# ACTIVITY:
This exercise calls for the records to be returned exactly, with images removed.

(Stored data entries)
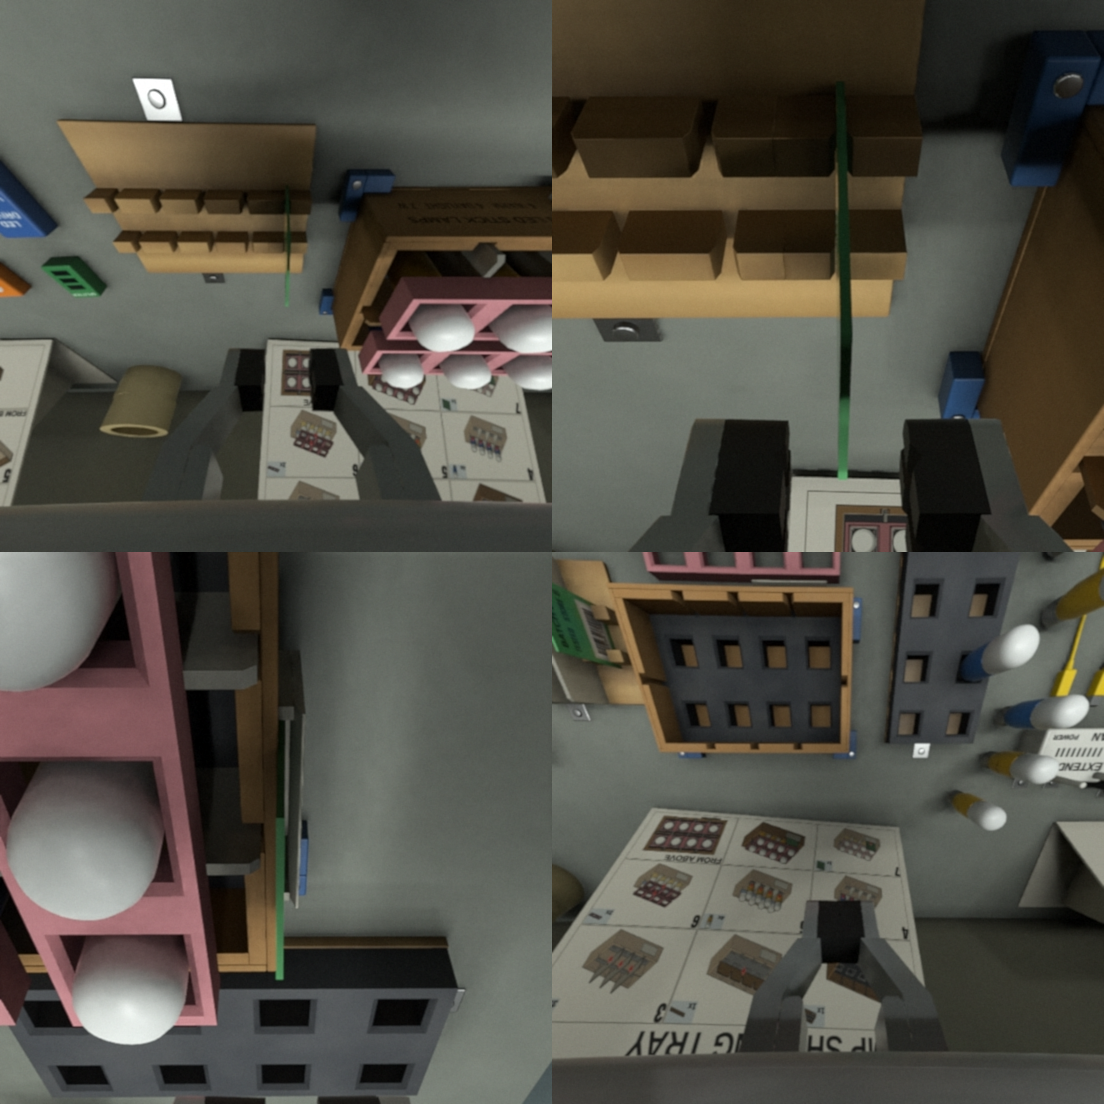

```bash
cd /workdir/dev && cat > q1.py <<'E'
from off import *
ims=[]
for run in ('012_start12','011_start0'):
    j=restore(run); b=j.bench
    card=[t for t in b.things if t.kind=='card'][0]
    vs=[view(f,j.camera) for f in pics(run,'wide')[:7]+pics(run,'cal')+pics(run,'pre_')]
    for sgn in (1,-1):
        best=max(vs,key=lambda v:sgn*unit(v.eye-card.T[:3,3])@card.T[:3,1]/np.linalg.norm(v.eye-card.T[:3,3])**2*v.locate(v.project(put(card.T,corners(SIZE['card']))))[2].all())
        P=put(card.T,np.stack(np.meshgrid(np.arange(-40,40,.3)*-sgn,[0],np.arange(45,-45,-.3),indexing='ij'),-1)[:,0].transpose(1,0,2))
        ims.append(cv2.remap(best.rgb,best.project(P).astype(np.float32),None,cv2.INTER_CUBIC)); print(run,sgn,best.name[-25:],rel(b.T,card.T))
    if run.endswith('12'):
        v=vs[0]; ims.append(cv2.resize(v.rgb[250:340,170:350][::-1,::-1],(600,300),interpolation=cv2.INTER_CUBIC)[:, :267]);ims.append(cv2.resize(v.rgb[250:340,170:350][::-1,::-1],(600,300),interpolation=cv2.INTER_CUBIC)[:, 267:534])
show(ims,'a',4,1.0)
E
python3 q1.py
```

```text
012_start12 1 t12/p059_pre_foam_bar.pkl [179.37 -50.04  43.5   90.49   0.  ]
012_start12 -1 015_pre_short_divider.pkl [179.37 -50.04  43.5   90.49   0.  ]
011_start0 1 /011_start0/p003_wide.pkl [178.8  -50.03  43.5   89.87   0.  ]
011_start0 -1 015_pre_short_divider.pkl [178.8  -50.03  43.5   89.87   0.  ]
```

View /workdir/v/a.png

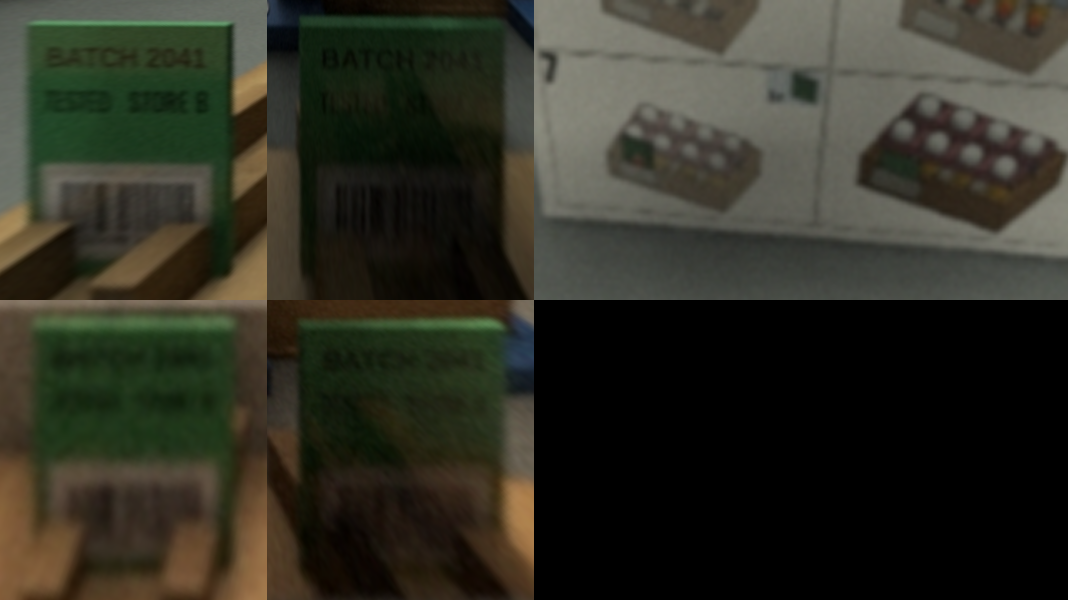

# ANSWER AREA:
```bash
cd /workdir/dev && cat > q1.py <<'E'
from off import *
ims=[]
for run in ('012_start12','011_start0'):
    j=restore(run); b=j.bench
    card=[t for t in b.things if t.kind=='card'][0]
    vs=[view(f,j.camera) for f in pics(run,'wide')[:7]+pics(run,'cal')+pics(run,'pre_')]
    for sgn in (1,-1):
        best=max(vs,key=lambda v:sgn*unit(v.eye-card.T[:3,3])@card.T[:3,1]/np.linalg.norm(v.eye-card.T[:3,3])**2*v.locate(v.project(put(card.T,corners(SIZE['card']))))[2].all())
        P=put(card.T,np.stack(np.meshgrid(np.arange(-40,40,.3)*-sgn,[0],np.arange(45,-45,-.3),indexing='ij'),-1)[:,0].transpose(1,0,2))
        ims.append(cv2.remap(best.rgb,best.project(P).astype(np.float32),None,cv2.INTER_CUBIC)); print(run,sgn,best.name[-25:],rel(b.T,card.T))
    if run.endswith('12'):
        v=vs[0]; ims.append(cv2.resize(v.rgb[250:340,170:350][::-1,::-1],(600,300),interpolation=cv2.INTER_CUBIC)[:, :267]);ims.append(cv2.resize(v.rgb[250:340,170:350][::-1,::-1],(600,300),interpolation=cv2.INTER_CUBIC)[:, 267:534])
show(ims,'a',4,1.0)
E
python3 q1.py
```

```text
012_start12 1 t12/p059_pre_foam_bar.pkl [179.37 -50.04  43.5   90.49   0.  ]
012_start12 -1 015_pre_short_divider.pkl [179.37 -50.04  43.5   90.49   0.  ]
011_start0 1 /011_start0/p003_wide.pkl [178.8  -50.03  43.5   89.87   0.  ]
011_start0 -1 015_pre_short_divider.pkl [178.8  -50.03  43.5   89.87   0.  ]
```

View /workdir/v/a.png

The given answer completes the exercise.